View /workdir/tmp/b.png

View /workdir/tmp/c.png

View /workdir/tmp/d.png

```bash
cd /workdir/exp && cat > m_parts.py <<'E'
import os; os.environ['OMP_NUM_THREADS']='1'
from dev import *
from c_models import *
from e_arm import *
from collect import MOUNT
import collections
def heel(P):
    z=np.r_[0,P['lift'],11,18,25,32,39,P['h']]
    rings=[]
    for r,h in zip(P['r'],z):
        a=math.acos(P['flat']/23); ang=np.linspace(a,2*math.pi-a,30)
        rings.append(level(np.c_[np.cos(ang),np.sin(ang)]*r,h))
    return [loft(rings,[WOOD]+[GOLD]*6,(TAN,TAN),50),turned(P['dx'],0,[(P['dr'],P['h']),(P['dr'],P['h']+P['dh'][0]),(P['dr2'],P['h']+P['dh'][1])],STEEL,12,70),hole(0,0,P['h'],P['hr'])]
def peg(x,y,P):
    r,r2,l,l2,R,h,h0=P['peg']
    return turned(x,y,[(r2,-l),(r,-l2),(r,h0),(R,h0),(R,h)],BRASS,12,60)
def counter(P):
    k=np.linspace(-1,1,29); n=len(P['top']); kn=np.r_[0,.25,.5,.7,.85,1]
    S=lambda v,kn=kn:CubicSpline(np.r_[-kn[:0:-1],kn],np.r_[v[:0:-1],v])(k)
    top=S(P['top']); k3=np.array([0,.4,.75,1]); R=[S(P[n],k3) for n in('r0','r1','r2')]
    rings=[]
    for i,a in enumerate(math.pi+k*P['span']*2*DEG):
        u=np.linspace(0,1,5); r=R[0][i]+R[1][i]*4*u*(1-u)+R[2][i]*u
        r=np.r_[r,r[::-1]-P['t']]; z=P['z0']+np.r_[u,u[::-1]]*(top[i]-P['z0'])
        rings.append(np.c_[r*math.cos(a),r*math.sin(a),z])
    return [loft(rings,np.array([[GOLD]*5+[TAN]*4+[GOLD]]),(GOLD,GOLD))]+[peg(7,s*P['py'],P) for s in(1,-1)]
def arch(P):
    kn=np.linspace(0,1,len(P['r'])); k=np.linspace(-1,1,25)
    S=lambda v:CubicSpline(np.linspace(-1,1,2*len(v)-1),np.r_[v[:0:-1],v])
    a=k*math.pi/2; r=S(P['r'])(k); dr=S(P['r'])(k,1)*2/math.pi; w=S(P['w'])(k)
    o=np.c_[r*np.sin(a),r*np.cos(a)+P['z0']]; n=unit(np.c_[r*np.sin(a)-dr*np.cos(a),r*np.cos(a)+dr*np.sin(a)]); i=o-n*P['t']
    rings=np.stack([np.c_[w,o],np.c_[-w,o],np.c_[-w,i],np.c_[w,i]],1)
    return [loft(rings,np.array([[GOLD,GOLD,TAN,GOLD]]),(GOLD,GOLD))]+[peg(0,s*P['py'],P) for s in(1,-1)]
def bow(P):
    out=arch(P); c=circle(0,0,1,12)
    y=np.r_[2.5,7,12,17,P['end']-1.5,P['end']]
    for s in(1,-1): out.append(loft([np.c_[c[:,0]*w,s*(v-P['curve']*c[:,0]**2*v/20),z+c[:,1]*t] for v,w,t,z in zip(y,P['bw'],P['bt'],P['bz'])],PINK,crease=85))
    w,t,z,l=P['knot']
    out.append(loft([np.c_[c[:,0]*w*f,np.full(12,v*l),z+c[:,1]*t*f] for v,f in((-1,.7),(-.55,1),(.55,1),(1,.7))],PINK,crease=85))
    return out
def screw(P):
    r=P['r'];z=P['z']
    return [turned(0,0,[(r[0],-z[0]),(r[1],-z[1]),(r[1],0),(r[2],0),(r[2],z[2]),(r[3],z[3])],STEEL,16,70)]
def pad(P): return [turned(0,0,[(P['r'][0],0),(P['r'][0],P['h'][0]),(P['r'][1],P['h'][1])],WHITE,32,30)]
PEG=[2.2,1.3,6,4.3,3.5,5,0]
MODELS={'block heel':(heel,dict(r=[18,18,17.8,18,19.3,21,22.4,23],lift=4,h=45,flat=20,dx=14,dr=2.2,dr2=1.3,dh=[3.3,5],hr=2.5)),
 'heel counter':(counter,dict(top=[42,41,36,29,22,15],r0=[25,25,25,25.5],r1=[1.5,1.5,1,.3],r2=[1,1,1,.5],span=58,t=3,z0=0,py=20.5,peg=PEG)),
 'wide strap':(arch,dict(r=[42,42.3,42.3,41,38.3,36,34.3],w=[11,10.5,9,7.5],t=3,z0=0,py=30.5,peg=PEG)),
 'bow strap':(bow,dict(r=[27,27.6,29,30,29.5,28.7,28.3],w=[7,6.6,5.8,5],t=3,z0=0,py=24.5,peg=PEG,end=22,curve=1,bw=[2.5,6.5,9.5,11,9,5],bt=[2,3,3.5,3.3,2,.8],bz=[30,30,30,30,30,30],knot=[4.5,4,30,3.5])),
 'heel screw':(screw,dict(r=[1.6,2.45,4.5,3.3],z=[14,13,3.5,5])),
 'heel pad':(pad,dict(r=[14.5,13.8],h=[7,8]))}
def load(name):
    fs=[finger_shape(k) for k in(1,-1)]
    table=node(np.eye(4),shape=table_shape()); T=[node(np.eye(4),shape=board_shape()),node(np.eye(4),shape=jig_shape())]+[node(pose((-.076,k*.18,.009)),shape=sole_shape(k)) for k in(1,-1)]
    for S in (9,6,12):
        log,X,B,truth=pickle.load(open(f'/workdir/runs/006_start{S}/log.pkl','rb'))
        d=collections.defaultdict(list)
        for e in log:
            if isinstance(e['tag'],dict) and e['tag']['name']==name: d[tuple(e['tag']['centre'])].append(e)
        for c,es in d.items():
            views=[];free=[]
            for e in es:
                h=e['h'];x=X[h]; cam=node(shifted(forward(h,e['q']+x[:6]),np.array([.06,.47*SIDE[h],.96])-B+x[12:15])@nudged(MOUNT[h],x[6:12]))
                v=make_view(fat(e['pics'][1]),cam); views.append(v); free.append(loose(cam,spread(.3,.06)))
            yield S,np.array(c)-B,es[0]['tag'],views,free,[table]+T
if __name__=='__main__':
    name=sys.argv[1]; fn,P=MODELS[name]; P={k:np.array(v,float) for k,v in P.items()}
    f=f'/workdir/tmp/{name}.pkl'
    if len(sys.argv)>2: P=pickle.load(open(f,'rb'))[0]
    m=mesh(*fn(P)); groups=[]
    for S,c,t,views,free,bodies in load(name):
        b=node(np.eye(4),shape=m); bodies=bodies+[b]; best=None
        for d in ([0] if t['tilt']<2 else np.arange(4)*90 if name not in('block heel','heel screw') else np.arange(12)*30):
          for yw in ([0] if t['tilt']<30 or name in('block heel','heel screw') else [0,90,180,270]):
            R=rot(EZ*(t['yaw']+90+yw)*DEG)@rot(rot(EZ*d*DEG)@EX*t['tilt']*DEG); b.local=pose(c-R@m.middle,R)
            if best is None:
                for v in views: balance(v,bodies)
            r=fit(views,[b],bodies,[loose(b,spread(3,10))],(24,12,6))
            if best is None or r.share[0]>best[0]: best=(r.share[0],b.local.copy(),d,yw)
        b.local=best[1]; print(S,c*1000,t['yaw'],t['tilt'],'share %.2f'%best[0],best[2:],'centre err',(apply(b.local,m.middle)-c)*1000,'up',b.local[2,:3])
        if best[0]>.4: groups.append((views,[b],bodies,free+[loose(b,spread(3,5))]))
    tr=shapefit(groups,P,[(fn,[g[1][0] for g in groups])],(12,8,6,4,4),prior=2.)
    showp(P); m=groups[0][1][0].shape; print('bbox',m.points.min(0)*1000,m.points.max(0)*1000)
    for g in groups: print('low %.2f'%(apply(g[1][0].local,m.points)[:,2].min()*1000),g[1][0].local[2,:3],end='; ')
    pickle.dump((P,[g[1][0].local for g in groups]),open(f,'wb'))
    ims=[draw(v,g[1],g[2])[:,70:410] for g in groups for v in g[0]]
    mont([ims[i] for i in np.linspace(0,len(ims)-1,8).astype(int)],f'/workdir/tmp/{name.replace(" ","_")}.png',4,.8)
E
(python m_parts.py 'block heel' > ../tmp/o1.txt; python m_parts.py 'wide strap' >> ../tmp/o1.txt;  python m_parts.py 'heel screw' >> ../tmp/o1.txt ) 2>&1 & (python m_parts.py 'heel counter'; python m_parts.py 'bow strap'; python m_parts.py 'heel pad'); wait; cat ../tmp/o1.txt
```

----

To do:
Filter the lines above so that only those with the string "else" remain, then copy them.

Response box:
        for d in ([0] if t['tilt']<2 else np.arange(4)*90 if name not in('block heel','heel screw') else np.arange(12)*30):
          for yw in ([0] if t['tilt']<30 or name in('block heel','heel screw') else [0,90,180,270]):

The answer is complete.